Тот снял трубку: «Министра железнодорожных путей. Рашидов говорит. Ты что же… табулды-табулды-оп-твою-табулды-табулды-на-хрен… уважаемые гости из Москвы… табулды-табулды, чтоб завтра же!.. Какие еще проблемы?»
В «Двадцати днях без войны» мы старались, чтобы исторических персонажей играли похожие на них люди.
Собственно, такой исторический персонаж в картине был один — первый секретарь ЦК Узбекистана Юсупов на заводском митинге. В ресторане в Фергане заметили певца. Похож. Сняли. Через два года вызываем этого лабуха на озвучку. И вдруг входит толстый узбек. Уже абсолютный секретарь обкома. Депутатский значок, значок «Отличник кинематографии», еще что-то, кейс сзади несет холуй.
Баа! С тех пор снялся в тринадцати фильмах. Кого ж ты, дорогой, играл? Играл начальников: начальника партизанского отряда, начальника оборонного завода. Ну, молодец. Иди к микрофону, произноси свою речь. А мне требовалось, чтобы в конце голос дрогнул.

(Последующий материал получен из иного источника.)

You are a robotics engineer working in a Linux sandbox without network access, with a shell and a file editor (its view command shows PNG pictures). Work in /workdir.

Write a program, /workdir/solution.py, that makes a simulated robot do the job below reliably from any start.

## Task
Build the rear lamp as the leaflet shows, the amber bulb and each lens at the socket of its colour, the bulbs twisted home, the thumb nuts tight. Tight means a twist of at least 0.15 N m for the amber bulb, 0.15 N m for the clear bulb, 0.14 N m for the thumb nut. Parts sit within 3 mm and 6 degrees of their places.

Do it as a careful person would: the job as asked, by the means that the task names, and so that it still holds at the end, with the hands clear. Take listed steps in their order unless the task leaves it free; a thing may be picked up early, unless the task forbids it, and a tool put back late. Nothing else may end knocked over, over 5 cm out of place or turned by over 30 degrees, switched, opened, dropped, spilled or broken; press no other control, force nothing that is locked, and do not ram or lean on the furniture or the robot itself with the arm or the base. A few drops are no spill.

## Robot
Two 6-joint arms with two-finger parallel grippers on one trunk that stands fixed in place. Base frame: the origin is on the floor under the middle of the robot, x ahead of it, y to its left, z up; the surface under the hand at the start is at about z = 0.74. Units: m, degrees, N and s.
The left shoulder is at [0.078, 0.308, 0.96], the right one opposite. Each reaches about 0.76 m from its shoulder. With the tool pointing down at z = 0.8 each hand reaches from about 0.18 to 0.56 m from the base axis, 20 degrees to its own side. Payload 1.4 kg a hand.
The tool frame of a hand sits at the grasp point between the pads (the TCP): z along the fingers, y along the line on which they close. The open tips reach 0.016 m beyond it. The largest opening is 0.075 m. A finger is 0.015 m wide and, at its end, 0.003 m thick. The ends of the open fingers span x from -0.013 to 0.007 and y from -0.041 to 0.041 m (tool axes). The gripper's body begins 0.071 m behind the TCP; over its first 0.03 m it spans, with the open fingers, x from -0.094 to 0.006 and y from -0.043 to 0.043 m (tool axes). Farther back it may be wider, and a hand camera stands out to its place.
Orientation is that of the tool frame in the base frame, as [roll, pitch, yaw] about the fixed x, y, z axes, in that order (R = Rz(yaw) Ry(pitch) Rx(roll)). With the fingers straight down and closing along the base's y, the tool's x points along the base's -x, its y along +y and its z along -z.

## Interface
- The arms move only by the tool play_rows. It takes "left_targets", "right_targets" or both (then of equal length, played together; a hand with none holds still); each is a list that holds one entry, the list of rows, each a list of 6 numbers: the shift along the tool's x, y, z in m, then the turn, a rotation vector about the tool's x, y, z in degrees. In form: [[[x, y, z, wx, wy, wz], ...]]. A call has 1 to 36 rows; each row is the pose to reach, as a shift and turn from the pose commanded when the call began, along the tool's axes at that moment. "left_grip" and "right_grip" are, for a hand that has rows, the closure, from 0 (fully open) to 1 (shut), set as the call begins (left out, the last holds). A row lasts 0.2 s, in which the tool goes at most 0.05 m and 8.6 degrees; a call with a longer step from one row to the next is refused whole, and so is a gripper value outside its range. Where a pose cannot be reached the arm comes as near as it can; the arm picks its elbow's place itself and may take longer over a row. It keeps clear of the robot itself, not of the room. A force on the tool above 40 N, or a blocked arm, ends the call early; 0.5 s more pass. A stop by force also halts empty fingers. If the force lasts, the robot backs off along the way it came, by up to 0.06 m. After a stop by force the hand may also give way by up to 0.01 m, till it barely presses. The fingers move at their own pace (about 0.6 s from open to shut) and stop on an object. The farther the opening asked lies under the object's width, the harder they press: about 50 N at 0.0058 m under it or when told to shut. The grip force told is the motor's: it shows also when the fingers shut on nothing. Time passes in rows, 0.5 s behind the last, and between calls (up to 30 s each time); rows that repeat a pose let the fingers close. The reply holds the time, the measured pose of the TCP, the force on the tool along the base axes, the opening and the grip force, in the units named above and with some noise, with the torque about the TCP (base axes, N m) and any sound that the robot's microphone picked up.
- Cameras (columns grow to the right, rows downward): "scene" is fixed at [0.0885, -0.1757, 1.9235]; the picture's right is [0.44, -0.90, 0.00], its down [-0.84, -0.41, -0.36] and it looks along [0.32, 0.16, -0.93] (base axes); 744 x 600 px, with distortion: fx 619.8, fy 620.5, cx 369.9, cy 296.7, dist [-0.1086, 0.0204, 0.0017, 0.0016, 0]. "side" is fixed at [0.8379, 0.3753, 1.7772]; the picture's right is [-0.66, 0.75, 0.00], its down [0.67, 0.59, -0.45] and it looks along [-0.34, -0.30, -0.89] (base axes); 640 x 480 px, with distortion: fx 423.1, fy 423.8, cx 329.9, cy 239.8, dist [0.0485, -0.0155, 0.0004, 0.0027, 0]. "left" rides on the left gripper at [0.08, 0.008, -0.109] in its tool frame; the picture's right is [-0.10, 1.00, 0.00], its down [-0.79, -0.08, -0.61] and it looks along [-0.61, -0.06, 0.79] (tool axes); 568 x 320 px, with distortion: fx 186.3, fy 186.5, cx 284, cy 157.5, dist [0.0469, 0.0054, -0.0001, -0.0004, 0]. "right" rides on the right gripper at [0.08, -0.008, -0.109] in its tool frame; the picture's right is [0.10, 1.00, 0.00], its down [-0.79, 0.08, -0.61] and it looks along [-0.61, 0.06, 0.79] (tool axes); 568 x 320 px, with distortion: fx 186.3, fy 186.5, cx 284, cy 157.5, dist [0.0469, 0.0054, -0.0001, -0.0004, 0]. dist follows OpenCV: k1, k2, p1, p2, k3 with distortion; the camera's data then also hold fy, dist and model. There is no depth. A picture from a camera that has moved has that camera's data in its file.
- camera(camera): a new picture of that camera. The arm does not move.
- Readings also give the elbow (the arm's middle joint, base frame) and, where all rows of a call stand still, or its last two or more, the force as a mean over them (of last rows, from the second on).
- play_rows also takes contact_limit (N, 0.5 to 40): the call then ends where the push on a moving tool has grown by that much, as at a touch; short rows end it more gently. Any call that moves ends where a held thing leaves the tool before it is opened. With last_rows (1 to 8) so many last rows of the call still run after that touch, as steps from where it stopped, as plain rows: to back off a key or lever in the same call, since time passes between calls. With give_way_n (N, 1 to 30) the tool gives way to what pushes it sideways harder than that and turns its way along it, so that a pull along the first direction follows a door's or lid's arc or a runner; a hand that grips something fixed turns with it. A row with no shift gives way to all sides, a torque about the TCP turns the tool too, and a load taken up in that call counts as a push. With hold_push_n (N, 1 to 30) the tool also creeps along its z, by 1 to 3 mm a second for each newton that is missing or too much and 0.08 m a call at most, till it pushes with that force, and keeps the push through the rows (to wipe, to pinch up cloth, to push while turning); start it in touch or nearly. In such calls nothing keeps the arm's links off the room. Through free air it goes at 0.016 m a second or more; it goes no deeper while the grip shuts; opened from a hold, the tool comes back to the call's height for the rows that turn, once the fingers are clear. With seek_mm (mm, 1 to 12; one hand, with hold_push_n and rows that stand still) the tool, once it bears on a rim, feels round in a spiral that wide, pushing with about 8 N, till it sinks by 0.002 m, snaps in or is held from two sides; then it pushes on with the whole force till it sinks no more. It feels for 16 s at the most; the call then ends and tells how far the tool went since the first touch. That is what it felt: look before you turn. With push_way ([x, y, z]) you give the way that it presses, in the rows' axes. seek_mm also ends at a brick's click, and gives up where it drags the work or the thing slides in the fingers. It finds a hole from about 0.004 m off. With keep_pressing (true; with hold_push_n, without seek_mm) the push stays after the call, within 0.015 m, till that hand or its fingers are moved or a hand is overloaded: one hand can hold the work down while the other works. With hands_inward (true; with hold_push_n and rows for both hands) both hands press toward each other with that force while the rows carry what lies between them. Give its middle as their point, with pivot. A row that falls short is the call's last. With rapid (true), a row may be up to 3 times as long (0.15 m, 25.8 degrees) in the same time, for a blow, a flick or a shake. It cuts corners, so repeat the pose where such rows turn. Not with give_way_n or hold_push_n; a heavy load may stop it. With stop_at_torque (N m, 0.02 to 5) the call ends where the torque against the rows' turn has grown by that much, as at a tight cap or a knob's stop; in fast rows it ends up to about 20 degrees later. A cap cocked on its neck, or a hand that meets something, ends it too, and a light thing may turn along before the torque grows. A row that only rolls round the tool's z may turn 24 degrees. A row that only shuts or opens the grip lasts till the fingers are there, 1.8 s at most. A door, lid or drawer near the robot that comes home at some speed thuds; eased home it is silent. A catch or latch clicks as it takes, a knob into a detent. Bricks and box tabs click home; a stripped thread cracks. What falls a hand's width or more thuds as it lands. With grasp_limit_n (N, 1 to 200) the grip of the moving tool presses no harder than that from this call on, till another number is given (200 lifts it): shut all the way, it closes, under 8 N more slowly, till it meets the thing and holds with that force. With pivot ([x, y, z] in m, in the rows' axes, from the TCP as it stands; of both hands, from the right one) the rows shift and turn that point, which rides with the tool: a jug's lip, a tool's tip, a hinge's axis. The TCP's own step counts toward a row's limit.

И в нужный момент я схватил его за ширинку. Голос сразу стал осипшим.
Гурченко регулярно говорил гадости, чтобы думала о том, какая я сволочь, а не о зрителях на площадке. Ей нельзя думать о зрителях. Она начинает показывать. И она сыграла блестяще, но меня ненавидела. Даже организовала против меня бунт. Формальный предлог — дал поджопника капитану милиции, которого вообще следовало убить: мы пять часов ждали погоды, а когда разволокло, у него, видите ли, созрел бешбармак, и он, не предупредив, снял оцепление, и на нас с воплем «Никулин, Никулин!» ринулась громадная толпа. Съемочный день был сорван.
Когда капитан, покушав свой бешбармак, вернулся, я его сапогом и припечатал. Бунтовщики требовали, чтобы я извинился и изменился. А я уехал.
День не снимаем, два не снимаем, на третий явились с повинной. «Ну что, довольны? Будем закрывать картину? Симонов вам этого не простит. Зато вас всегда будет уважать Людмила Марковна». Договорились — да, я деспот, да, я хам, но все претензии — после съемок.
Усмирять Ролана Быкова было проще. Что такое Ролик? Божественно талантливый артист и плут. Американские сигареты он уходил курить в кадр, где у него никто не стрельнет. В буфете выгребал из кармана жуткую мелочь и считал до тех пор, пока чье-то сердце не выдерживало. И стоило ему закапризничать — я натравливал на него своего директора Феликса Михайловича Эскина.
Дальше было так: по коридору шел Эскин с тремя огромными бухгалтерскими книгами и счетами, за ним плелся Ролик. Эскин складывал, умножал, щелкал и объявлял сумму, которую Ролик должен вернуть. Потом среди ночи или ранним утром раздавался страшный стук в мою дверь. Я в трусах, за дверью Ролик:
«Алексей, я столько всего про тебя плохого говорю! Я говорю, что ты идиот, буржуин, куль масла. И я задумался, а почему я так много плохого про тебя говорю? И я понял — это потому, что я тебя люблю. Можно я у тебя поживу?»
Прошел в квартиру, прилипая носками к паркету, и лег спать.
В конце концов, и Люська Гурченко меня полюбила. Артисты не прощают поражения. А если успех, если победа — тебе простят всё. Простят и полюбят. А на следующей картине снова будут ненавидеть, а потом снова так же искренне любить.
Даже тот капитан с бешбармаком после поджопника дико меня зауважал.